Late this year or early next year, Saint Francis Healthcare of Wilmington, Del., plans to open Delaware's only Program of All-inclusive Care for the Elderly. Saint Francis has been renovating and outfitting the PACE site to include a clinic, exercise rooms, a dayroom, administrative space and a chapel.
Saint Francis Living Independently for Elders' service constellation will include social work, health care, physical and occupational therapy and spiritual care. The goal of the PACE model is to enable frail elderly people to live safely at home as they receive services in the community. Initially Saint Francis LIFE will have the capacity to serve up to 240 elderly people.
Julie Hester, Saint Francis president and chief executive, said data indicates that about 2,300 people in New Castle County, Del., may qualify for PACE services.
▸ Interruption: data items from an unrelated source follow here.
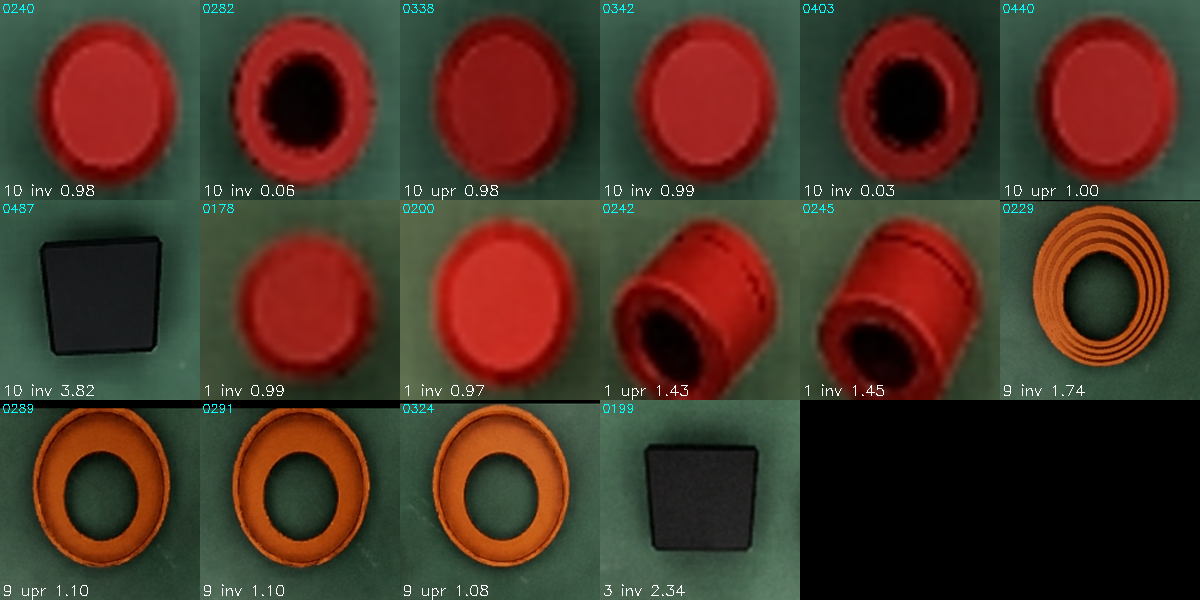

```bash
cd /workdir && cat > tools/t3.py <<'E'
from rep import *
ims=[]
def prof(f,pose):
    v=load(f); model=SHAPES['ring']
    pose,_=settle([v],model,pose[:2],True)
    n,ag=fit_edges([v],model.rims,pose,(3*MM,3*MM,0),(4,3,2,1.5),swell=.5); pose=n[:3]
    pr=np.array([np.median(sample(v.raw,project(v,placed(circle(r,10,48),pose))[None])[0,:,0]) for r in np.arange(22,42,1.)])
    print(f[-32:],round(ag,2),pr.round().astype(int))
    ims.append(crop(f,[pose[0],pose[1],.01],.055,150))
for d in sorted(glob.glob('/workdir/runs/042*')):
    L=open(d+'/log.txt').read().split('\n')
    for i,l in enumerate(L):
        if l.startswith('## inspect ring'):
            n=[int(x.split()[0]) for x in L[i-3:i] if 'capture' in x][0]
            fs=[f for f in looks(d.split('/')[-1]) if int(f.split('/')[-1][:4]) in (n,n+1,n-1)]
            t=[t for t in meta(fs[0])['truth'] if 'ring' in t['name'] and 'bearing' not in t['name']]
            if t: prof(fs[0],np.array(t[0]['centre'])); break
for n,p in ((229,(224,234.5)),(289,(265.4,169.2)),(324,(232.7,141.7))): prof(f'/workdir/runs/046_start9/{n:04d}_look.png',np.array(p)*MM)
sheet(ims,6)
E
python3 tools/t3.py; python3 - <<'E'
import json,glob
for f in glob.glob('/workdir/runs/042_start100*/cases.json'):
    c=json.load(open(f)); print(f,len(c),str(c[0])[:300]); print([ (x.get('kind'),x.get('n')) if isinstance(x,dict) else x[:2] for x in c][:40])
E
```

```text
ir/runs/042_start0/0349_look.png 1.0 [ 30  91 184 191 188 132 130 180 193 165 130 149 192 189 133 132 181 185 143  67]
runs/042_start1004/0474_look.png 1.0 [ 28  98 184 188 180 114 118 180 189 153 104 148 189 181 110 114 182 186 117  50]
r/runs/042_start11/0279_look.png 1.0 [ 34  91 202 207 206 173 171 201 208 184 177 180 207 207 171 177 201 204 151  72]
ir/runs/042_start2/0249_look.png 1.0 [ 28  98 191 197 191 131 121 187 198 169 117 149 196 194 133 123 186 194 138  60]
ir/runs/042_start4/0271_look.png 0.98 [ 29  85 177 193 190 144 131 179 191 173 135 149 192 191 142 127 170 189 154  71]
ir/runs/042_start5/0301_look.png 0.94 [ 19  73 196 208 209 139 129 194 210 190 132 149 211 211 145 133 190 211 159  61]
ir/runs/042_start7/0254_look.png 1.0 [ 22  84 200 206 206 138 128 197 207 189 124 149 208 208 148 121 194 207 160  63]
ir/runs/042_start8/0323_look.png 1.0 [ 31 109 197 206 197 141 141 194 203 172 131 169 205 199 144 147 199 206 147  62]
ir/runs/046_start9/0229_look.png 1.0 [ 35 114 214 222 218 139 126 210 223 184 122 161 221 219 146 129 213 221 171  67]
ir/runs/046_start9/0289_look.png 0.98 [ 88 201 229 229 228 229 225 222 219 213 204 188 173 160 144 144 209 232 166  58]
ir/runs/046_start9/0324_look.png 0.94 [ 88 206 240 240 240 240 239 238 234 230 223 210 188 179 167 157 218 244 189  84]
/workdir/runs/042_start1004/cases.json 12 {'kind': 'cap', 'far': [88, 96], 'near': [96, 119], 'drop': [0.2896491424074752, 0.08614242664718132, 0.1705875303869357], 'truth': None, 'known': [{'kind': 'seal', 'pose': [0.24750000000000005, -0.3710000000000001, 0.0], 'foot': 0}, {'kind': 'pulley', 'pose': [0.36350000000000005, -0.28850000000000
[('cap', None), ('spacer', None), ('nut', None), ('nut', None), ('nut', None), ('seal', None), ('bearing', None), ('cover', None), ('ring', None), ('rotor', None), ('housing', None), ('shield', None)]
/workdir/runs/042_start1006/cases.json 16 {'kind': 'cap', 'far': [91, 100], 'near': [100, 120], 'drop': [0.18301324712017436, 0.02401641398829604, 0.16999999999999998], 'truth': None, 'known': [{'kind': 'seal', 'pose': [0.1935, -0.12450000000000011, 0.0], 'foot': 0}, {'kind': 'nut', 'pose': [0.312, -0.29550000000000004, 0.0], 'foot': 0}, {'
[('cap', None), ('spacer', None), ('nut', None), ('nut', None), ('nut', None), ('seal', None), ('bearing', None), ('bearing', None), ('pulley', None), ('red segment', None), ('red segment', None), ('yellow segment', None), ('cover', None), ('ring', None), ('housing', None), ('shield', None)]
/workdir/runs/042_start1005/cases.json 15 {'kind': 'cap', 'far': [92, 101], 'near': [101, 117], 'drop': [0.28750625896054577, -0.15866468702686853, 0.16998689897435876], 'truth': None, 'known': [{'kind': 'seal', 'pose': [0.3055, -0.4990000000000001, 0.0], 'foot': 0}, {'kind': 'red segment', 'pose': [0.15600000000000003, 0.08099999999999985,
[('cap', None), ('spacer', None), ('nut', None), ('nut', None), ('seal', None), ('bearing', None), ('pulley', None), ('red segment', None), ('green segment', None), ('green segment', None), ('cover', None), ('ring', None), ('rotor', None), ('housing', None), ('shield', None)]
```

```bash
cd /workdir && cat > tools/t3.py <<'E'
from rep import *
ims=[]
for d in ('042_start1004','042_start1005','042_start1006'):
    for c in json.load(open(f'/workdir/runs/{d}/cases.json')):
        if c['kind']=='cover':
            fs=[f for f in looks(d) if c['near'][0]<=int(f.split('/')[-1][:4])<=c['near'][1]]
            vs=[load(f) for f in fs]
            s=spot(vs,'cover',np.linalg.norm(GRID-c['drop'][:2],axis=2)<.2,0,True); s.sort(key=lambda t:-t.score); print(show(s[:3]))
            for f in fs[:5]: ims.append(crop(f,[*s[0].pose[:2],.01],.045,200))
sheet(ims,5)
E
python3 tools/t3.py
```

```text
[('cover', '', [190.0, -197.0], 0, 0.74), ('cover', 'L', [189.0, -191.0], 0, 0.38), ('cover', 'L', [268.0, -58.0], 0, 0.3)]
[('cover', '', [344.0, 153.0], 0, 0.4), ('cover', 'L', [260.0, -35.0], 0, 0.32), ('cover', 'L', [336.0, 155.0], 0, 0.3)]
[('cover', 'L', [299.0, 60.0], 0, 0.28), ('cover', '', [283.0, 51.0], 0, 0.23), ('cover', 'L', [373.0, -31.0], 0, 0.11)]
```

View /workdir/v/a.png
And that number is expected to grow, since Delaware is considered a retiree-friendly state, and experts expect that its elderly population will increase even more rapidly than that of other states.
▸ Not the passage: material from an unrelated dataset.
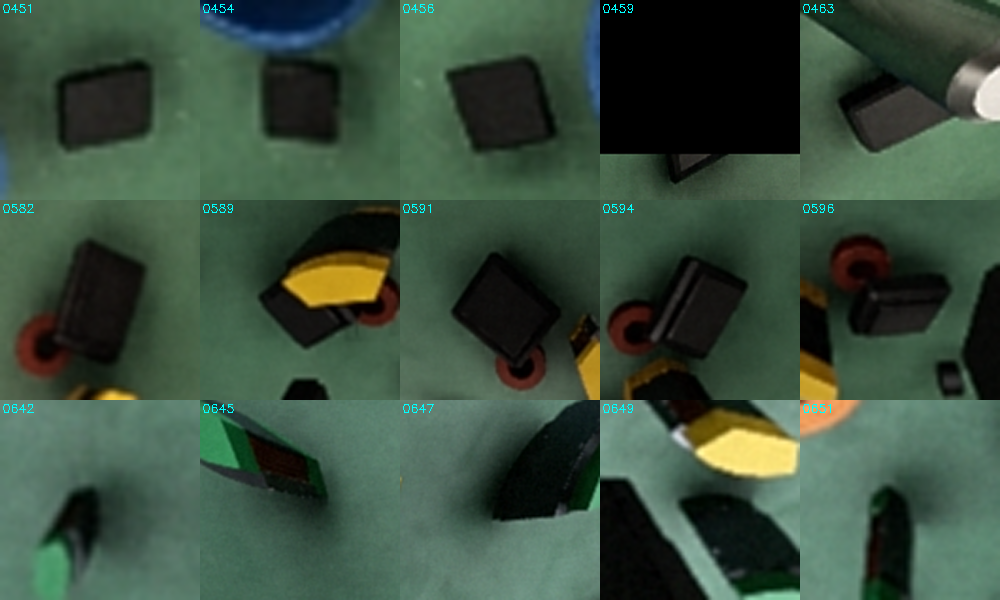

Saint Francis, which is anchored by Saint Francis Hospital, Delaware's only Catholic hospital, includes a long-term care facility and a home care program. Hester said the health system will draw upon its own expertise in serving older adults as well as that of its parent company, Catholic Health East, in operating the PACE program.
CHE is investing $3 million of the approximately $4.5 million it will cost to renovate and outfit the Saint Francis LIFE center. PACE serves many clients who are eligible for Medicaid and Medicare, by virtue of poverty and age or disability. According to the Kaiser Family Foundation, dual eligible individuals are among the sickest and poorest people in both the Medicare and Medicaid insurance pools.